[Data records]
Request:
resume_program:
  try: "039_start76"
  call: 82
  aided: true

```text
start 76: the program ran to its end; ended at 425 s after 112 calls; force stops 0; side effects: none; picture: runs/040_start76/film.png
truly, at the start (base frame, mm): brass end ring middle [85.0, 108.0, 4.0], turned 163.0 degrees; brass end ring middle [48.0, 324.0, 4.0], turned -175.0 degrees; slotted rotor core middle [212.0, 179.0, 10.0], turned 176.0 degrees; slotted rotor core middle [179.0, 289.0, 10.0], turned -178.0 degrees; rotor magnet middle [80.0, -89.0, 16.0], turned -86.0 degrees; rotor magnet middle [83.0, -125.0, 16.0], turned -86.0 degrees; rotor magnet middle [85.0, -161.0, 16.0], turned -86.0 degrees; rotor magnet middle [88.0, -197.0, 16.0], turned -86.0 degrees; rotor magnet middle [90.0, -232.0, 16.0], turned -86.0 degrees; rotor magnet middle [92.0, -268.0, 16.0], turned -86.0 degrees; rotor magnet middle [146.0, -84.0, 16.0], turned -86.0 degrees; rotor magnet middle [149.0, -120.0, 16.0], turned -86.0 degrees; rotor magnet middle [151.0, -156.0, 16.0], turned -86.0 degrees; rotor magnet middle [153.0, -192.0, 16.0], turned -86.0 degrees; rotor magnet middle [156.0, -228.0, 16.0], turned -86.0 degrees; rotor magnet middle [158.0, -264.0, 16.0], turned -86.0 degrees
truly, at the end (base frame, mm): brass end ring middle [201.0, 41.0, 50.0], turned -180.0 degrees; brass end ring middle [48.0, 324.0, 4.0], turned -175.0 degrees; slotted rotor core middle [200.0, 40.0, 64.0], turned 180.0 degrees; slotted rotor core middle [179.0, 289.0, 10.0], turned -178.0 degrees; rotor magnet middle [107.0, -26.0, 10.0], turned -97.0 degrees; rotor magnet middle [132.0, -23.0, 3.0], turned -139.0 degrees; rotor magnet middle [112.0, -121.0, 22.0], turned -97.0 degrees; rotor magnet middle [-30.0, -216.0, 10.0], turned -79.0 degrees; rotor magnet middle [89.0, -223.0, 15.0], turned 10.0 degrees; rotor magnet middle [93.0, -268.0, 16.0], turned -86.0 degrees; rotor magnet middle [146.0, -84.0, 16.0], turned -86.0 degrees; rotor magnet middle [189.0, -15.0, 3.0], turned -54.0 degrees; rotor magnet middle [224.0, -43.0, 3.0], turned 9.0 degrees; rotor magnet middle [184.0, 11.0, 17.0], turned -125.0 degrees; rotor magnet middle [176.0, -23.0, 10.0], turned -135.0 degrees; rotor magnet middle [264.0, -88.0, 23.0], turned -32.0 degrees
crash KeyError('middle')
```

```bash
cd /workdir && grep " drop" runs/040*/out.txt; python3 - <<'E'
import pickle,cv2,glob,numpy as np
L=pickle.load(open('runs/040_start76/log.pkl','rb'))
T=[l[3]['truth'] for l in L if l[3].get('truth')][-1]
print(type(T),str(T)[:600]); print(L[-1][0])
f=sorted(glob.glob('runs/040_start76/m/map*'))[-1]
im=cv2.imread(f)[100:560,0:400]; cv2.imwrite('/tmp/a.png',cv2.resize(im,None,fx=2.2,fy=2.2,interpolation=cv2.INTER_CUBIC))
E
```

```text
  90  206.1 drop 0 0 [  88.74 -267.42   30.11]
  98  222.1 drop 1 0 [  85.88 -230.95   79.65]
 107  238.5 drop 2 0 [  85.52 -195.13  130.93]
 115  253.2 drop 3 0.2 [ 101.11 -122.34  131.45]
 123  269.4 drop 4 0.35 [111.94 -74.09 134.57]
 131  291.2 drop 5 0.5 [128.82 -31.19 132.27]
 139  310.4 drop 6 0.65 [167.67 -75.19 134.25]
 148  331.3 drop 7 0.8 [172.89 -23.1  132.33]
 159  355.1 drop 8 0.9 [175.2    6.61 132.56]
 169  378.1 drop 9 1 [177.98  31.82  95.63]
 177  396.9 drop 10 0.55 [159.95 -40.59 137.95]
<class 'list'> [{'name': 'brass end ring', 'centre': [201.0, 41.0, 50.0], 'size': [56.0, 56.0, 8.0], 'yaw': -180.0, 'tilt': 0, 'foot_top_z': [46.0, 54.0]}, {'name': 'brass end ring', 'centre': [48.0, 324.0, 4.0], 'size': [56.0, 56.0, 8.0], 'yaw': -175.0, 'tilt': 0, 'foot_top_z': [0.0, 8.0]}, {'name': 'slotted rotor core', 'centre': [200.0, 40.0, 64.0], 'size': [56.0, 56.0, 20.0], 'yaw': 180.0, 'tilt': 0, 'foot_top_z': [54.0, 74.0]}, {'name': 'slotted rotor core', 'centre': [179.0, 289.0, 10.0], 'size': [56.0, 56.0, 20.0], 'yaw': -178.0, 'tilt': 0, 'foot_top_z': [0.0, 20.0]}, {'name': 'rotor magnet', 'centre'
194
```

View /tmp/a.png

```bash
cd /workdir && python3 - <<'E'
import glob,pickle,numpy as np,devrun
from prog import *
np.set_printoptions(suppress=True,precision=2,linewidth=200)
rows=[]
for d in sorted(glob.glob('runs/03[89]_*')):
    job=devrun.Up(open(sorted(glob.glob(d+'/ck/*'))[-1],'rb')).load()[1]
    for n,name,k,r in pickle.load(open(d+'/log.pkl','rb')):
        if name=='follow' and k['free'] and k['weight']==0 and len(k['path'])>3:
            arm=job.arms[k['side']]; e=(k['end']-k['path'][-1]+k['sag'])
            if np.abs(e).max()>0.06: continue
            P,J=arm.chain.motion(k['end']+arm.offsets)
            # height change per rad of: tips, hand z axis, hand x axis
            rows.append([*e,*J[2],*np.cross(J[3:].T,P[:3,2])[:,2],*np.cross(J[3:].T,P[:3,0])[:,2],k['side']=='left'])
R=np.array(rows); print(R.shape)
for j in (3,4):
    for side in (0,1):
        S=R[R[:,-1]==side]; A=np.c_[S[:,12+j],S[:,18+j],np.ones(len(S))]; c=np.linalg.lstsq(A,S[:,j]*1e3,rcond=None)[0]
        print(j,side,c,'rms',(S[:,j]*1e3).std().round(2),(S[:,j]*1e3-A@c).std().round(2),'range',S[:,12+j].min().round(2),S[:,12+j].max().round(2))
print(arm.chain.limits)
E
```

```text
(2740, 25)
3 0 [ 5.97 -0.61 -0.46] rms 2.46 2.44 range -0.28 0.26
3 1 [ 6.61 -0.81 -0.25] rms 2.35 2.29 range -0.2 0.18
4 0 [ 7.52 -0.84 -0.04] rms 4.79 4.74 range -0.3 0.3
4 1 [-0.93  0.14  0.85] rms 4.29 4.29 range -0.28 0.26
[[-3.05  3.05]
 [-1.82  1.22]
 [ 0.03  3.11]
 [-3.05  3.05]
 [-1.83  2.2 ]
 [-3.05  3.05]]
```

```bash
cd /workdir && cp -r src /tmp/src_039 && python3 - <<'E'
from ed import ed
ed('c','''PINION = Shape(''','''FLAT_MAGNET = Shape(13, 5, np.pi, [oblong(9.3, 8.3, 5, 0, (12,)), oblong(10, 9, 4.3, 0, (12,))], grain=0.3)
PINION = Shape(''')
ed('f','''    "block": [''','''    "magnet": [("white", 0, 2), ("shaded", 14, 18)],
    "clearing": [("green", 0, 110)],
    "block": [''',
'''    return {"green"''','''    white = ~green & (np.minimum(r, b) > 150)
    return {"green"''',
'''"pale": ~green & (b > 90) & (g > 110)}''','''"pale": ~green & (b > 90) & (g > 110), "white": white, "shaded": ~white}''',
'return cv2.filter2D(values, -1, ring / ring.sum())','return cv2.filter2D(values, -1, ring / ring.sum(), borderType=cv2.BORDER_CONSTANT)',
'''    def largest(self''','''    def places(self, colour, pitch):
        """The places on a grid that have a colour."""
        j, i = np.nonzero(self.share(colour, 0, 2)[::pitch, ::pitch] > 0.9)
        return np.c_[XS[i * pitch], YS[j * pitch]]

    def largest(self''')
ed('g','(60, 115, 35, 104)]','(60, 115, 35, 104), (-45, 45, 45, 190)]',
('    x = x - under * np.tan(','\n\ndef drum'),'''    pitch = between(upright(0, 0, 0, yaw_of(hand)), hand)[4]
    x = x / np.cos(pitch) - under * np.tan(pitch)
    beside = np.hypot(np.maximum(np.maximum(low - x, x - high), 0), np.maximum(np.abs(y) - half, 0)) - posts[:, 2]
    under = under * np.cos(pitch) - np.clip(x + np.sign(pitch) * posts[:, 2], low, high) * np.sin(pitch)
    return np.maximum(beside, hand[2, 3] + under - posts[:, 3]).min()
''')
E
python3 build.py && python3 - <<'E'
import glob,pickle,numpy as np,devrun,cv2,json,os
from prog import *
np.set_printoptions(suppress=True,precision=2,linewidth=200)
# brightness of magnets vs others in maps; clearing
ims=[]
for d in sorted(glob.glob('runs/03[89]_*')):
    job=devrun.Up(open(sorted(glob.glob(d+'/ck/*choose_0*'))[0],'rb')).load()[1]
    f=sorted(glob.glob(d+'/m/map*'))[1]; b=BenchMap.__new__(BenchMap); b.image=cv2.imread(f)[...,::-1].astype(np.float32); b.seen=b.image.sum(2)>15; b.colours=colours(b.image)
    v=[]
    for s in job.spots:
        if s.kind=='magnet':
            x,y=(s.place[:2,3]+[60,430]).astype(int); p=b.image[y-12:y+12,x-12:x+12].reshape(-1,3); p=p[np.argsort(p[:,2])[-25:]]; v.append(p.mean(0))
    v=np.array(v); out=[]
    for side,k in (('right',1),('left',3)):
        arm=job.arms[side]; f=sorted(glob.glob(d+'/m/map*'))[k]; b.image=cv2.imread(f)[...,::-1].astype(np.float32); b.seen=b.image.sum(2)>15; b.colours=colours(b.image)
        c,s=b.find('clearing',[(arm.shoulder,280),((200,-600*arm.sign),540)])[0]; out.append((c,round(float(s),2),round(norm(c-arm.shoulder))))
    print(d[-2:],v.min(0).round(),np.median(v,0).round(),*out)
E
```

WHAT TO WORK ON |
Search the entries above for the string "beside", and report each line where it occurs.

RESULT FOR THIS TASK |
    beside = np.hypot(np.maximum(np.maximum(low - x, x - high), 0), np.maximum(np.abs(y) - half, 0)) - posts[:, 2]
    return np.maximum(beside, hand[2, 3] + under - posts[:, 3]).min()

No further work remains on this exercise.